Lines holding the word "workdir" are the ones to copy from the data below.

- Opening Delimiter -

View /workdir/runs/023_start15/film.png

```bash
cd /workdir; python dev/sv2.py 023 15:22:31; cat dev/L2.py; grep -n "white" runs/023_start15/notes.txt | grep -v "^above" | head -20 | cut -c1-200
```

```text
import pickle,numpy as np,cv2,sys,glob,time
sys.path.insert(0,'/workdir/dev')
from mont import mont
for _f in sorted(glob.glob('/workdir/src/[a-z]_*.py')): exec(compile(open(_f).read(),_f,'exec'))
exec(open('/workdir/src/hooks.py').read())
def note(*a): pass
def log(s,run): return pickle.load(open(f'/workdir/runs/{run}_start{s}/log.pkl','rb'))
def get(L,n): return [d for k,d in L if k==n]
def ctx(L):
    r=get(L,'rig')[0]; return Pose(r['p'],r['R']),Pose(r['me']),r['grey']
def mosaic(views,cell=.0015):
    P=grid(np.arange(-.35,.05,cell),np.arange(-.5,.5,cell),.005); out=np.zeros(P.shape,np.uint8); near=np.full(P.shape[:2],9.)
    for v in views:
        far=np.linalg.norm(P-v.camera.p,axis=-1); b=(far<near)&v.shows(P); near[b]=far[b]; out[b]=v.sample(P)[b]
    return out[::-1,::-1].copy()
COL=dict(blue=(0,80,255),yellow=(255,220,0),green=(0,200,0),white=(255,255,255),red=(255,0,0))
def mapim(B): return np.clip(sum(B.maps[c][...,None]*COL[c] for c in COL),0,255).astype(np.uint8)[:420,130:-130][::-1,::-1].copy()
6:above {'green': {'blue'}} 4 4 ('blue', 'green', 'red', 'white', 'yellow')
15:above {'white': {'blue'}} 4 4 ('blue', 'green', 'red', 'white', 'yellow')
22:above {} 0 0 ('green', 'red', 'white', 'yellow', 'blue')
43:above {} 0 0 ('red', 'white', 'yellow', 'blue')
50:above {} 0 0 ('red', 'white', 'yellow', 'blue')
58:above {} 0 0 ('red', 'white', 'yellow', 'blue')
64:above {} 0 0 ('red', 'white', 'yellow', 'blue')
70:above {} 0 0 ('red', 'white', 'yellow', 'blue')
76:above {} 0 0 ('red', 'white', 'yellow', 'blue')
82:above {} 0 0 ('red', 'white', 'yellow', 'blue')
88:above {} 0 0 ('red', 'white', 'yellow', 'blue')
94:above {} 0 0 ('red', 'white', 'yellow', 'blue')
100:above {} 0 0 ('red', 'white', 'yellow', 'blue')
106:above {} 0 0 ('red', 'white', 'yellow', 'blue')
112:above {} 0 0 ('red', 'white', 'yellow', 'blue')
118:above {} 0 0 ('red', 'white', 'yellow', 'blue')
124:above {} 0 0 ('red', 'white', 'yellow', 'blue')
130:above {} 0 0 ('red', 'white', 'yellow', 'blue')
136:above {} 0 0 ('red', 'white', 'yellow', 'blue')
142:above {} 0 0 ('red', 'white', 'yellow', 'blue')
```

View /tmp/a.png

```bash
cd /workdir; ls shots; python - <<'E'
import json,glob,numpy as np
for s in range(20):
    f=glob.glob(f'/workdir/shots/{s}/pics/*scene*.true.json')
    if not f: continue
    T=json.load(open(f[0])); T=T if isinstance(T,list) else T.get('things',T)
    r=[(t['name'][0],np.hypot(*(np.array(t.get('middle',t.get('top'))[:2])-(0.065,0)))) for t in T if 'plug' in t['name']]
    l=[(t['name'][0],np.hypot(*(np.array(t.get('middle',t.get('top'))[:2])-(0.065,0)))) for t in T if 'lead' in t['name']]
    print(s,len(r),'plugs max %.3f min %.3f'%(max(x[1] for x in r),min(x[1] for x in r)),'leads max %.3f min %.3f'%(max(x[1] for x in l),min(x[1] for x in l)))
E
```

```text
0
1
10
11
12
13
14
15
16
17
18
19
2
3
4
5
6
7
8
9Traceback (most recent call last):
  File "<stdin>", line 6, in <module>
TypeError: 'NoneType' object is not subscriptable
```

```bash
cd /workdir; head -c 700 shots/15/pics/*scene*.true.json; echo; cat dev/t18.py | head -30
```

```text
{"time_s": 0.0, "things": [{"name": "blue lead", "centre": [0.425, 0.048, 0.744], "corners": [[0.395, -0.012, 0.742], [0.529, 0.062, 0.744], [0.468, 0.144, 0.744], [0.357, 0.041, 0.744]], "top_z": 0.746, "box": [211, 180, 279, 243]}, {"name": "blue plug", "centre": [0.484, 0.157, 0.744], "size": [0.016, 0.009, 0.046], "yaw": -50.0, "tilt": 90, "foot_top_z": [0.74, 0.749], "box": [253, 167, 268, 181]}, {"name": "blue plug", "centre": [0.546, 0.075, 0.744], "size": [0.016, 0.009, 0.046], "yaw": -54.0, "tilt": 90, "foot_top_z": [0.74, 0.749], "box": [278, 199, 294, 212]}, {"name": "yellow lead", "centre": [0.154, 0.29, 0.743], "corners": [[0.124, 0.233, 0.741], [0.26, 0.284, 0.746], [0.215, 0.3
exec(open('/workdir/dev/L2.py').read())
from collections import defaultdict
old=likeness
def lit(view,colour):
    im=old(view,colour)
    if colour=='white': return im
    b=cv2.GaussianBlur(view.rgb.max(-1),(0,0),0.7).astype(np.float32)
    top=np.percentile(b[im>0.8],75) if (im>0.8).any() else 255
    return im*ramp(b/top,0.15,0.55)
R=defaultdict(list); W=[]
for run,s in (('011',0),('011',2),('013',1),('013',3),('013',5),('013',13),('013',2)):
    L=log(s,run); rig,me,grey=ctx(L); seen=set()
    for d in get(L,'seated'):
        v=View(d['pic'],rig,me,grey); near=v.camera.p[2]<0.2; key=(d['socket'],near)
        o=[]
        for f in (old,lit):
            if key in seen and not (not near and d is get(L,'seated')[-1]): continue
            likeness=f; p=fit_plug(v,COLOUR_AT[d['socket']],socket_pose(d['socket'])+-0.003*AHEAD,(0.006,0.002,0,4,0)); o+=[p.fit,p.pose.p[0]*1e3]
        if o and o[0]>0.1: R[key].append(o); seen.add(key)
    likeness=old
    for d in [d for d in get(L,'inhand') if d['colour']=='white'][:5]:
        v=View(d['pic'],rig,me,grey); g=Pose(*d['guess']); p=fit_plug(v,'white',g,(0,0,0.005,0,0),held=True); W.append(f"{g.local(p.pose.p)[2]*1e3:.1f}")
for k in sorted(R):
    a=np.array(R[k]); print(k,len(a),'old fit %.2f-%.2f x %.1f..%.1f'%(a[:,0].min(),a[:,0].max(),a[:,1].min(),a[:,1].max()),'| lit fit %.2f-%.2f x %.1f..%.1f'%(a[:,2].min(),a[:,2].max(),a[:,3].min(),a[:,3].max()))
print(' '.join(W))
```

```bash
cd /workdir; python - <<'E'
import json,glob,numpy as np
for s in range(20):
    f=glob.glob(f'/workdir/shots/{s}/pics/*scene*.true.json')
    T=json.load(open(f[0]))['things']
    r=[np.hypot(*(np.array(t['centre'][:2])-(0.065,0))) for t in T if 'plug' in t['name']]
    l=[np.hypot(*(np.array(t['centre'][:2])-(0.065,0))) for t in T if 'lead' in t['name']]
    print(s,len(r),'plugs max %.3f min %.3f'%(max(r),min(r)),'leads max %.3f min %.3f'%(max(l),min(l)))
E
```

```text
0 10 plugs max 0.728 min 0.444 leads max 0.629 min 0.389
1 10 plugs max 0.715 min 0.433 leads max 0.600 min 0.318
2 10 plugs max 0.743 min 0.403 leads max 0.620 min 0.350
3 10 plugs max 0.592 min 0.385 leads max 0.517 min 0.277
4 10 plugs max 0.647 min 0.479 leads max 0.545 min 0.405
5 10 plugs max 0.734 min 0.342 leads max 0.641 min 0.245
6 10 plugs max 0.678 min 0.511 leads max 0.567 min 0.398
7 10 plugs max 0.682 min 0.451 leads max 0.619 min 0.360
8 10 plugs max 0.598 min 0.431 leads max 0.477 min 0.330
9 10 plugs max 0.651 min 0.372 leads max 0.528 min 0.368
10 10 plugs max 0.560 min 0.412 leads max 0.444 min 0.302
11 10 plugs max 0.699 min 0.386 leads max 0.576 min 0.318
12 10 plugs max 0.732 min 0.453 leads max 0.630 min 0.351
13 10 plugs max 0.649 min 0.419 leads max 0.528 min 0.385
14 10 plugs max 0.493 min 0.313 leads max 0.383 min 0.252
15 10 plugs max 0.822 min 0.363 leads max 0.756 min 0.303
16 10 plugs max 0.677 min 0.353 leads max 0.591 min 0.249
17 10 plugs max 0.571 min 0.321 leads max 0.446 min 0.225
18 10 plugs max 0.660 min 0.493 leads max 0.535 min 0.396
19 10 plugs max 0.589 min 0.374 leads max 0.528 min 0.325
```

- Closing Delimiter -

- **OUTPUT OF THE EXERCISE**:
View /workdir/runs/023_start15/film.png
cd /workdir; python dev/sv2.py 023 15:22:31; cat dev/L2.py; grep -n "white" runs/023_start15/notes.txt | grep -v "^above" | head -20 | cut -c1-200
sys.path.insert(0,'/workdir/dev')
for _f in sorted(glob.glob('/workdir/src/[a-z]_*.py')): exec(compile(open(_f).read(),_f,'exec'))
exec(open('/workdir/src/hooks.py').read())
def log(s,run): return pickle.load(open(f'/workdir/runs/{run}_start{s}/log.pkl','rb'))
cd /workdir; ls shots; python - <<'E'
    f=glob.glob(f'/workdir/shots/{s}/pics/*scene*.true.json')
cd /workdir; head -c 700 shots/15/pics/*scene*.true.json; echo; cat dev/t18.py | head -30
exec(open('/workdir/dev/L2.py').read())
cd /workdir; python - <<'E'
    f=glob.glob(f'/workdir/shots/{s}/pics/*scene*.true.json')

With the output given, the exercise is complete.